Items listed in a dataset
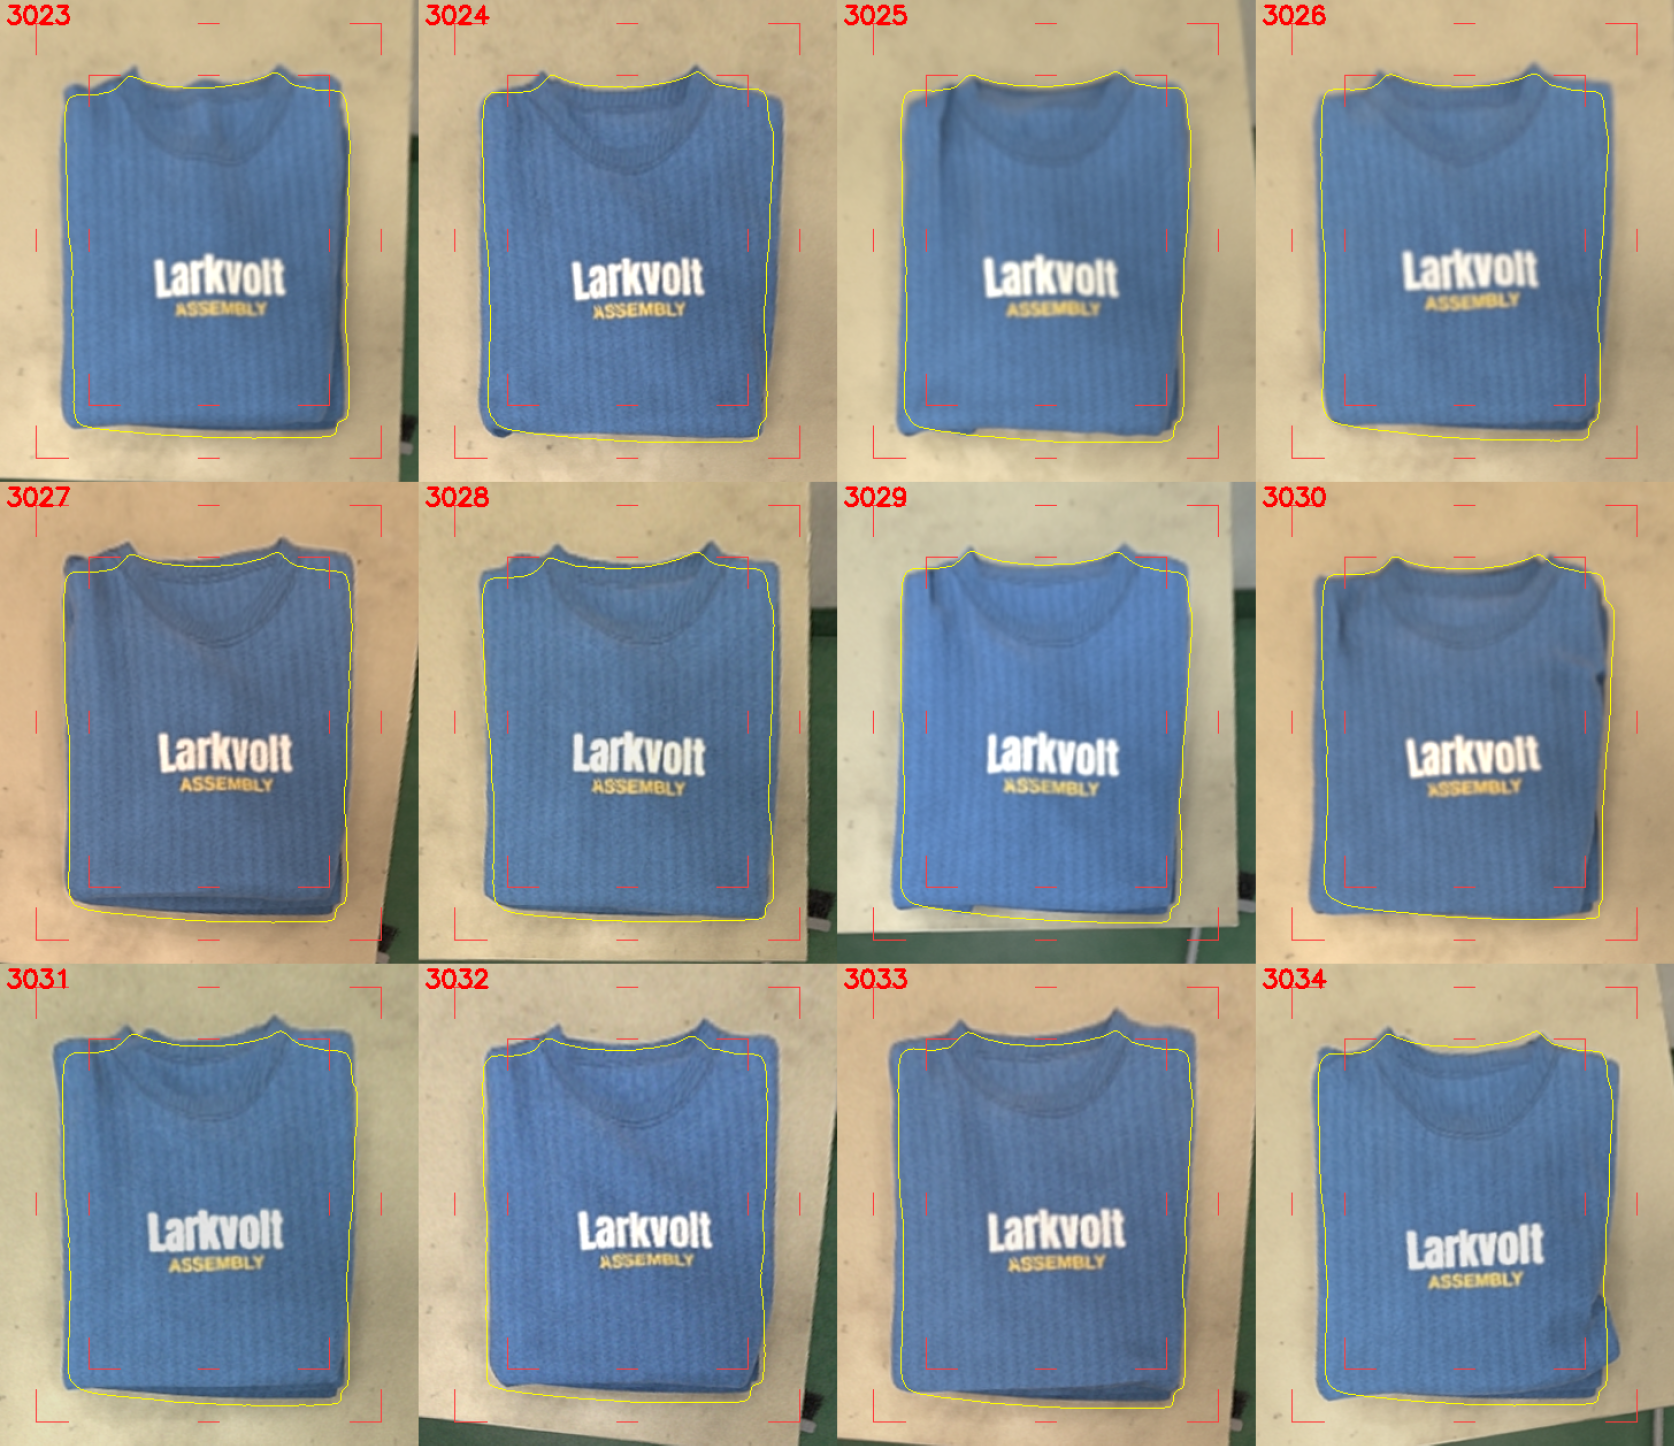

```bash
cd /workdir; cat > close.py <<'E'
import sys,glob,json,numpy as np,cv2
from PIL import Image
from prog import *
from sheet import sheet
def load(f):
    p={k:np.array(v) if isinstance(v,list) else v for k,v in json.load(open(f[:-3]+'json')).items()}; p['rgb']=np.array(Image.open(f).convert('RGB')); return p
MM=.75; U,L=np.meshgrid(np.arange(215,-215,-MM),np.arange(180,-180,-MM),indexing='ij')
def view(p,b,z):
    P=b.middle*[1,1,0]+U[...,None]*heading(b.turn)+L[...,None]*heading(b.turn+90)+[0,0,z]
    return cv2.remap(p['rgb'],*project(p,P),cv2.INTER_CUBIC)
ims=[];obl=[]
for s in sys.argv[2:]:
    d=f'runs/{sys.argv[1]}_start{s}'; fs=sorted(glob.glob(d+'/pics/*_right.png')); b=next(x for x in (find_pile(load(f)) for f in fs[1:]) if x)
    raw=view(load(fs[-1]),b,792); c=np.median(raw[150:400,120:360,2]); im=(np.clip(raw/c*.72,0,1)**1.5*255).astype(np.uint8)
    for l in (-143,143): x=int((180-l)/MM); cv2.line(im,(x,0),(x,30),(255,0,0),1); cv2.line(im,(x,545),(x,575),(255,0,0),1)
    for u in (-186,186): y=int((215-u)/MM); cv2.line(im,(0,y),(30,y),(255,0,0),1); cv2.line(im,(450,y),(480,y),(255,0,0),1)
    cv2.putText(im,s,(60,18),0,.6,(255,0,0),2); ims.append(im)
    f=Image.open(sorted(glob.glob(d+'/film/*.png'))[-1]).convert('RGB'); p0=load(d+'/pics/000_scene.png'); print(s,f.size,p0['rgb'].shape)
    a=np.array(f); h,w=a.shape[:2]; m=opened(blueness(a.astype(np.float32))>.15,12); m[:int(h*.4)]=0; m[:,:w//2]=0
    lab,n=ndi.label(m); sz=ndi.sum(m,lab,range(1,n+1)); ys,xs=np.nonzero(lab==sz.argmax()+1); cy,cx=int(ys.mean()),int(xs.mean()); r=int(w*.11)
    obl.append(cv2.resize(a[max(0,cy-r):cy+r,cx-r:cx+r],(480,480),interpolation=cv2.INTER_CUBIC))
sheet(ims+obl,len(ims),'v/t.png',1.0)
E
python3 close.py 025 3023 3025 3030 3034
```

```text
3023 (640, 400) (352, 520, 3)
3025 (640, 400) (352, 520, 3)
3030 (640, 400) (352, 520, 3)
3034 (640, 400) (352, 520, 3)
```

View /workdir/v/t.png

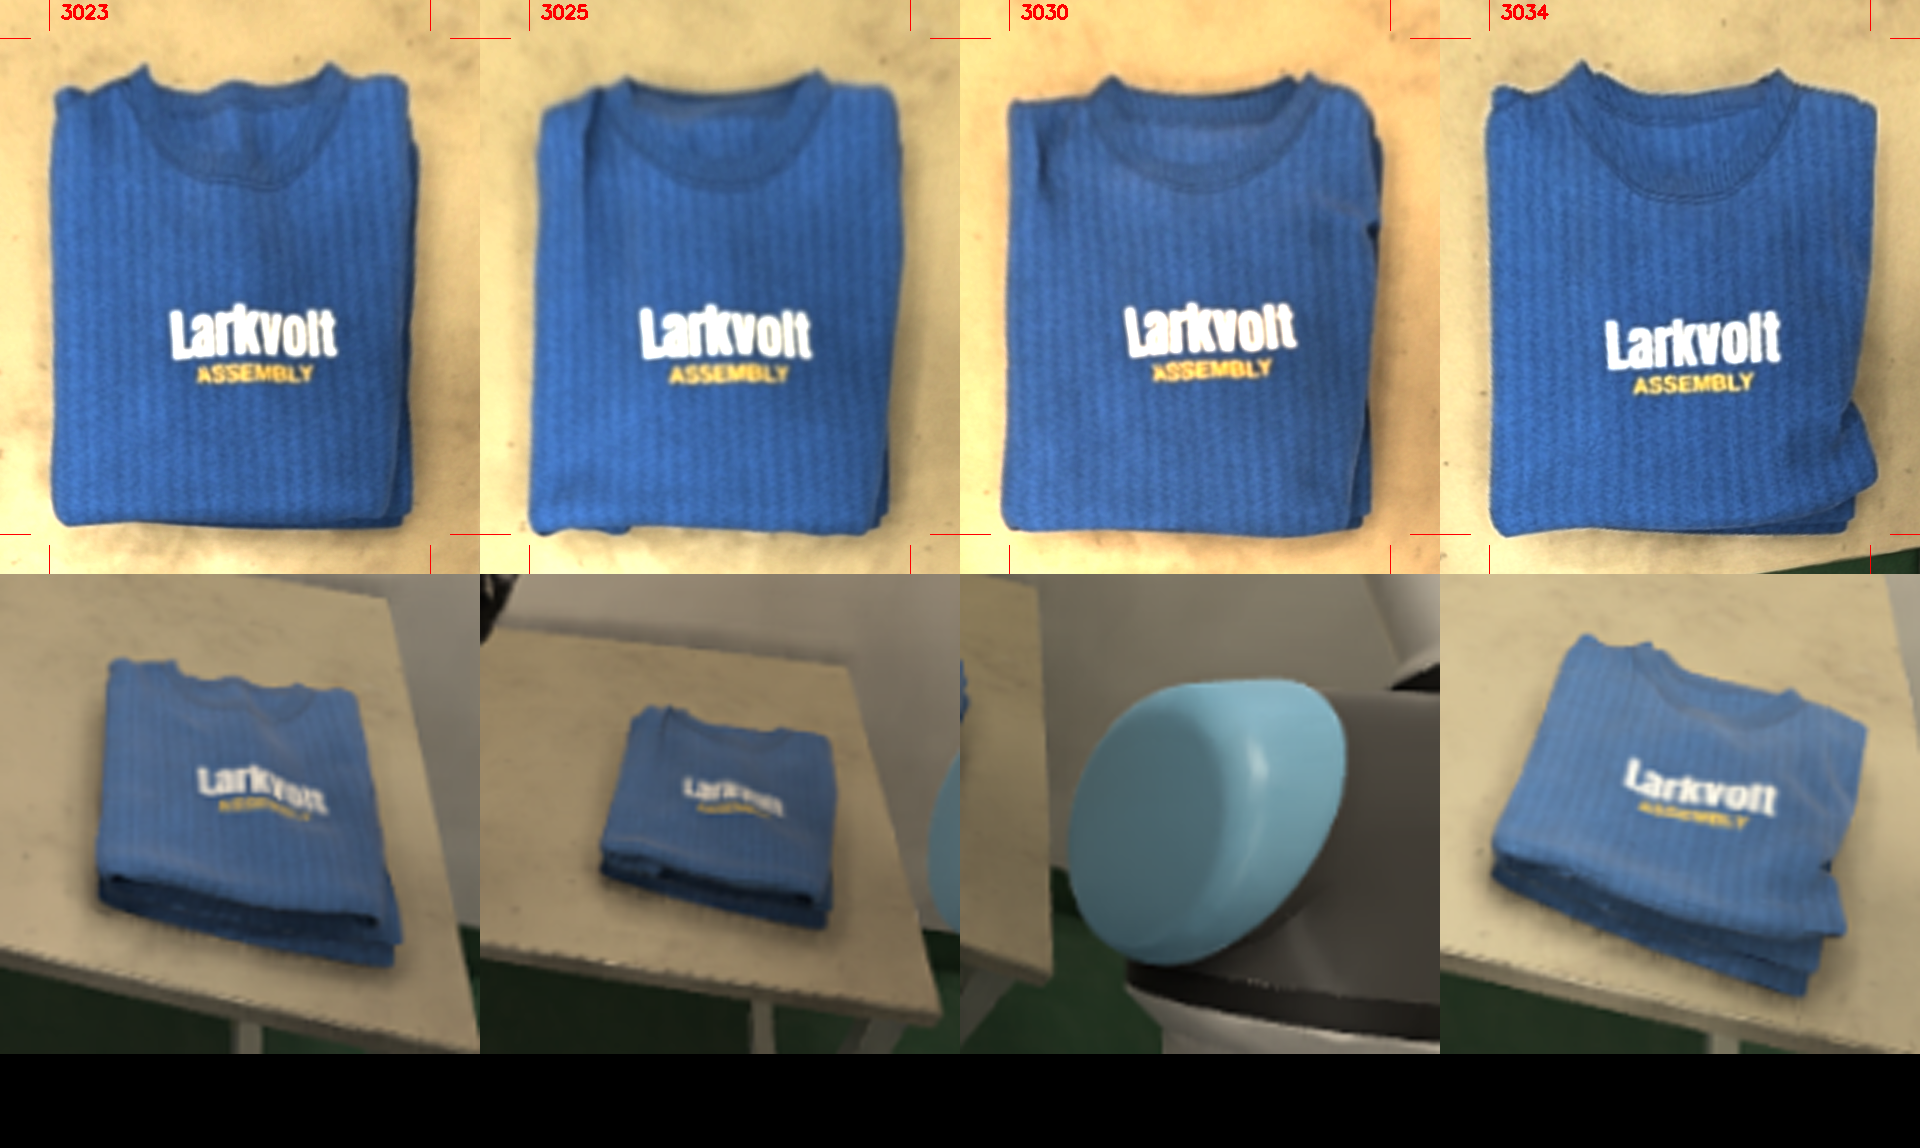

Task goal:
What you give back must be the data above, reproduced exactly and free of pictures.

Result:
```bash
cd /workdir; cat > close.py <<'E'
import sys,glob,json,numpy as np,cv2
from PIL import Image
from prog import *
from sheet import sheet
def load(f):
    p={k:np.array(v) if isinstance(v,list) else v for k,v in json.load(open(f[:-3]+'json')).items()}; p['rgb']=np.array(Image.open(f).convert('RGB')); return p
MM=.75; U,L=np.meshgrid(np.arange(215,-215,-MM),np.arange(180,-180,-MM),indexing='ij')
def view(p,b,z):
    P=b.middle*[1,1,0]+U[...,None]*heading(b.turn)+L[...,None]*heading(b.turn+90)+[0,0,z]
    return cv2.remap(p['rgb'],*project(p,P),cv2.INTER_CUBIC)
ims=[];obl=[]
for s in sys.argv[2:]:
    d=f'runs/{sys.argv[1]}_start{s}'; fs=sorted(glob.glob(d+'/pics/*_right.png')); b=next(x for x in (find_pile(load(f)) for f in fs[1:]) if x)
    raw=view(load(fs[-1]),b,792); c=np.median(raw[150:400,120:360,2]); im=(np.clip(raw/c*.72,0,1)**1.5*255).astype(np.uint8)
    for l in (-143,143): x=int((180-l)/MM); cv2.line(im,(x,0),(x,30),(255,0,0),1); cv2.line(im,(x,545),(x,575),(255,0,0),1)
    for u in (-186,186): y=int((215-u)/MM); cv2.line(im,(0,y),(30,y),(255,0,0),1); cv2.line(im,(450,y),(480,y),(255,0,0),1)
    cv2.putText(im,s,(60,18),0,.6,(255,0,0),2); ims.append(im)
    f=Image.open(sorted(glob.glob(d+'/film/*.png'))[-1]).convert('RGB'); p0=load(d+'/pics/000_scene.png'); print(s,f.size,p0['rgb'].shape)
    a=np.array(f); h,w=a.shape[:2]; m=opened(blueness(a.astype(np.float32))>.15,12); m[:int(h*.4)]=0; m[:,:w//2]=0
    lab,n=ndi.label(m); sz=ndi.sum(m,lab,range(1,n+1)); ys,xs=np.nonzero(lab==sz.argmax()+1); cy,cx=int(ys.mean()),int(xs.mean()); r=int(w*.11)
    obl.append(cv2.resize(a[max(0,cy-r):cy+r,cx-r:cx+r],(480,480),interpolation=cv2.INTER_CUBIC))
sheet(ims+obl,len(ims),'v/t.png',1.0)
E
python3 close.py 025 3023 3025 3030 3034
```

```text
3023 (640, 400) (352, 520, 3)
3025 (640, 400) (352, 520, 3)
3030 (640, 400) (352, 520, 3)
3034 (640, 400) (352, 520, 3)
```

View /workdir/v/t.png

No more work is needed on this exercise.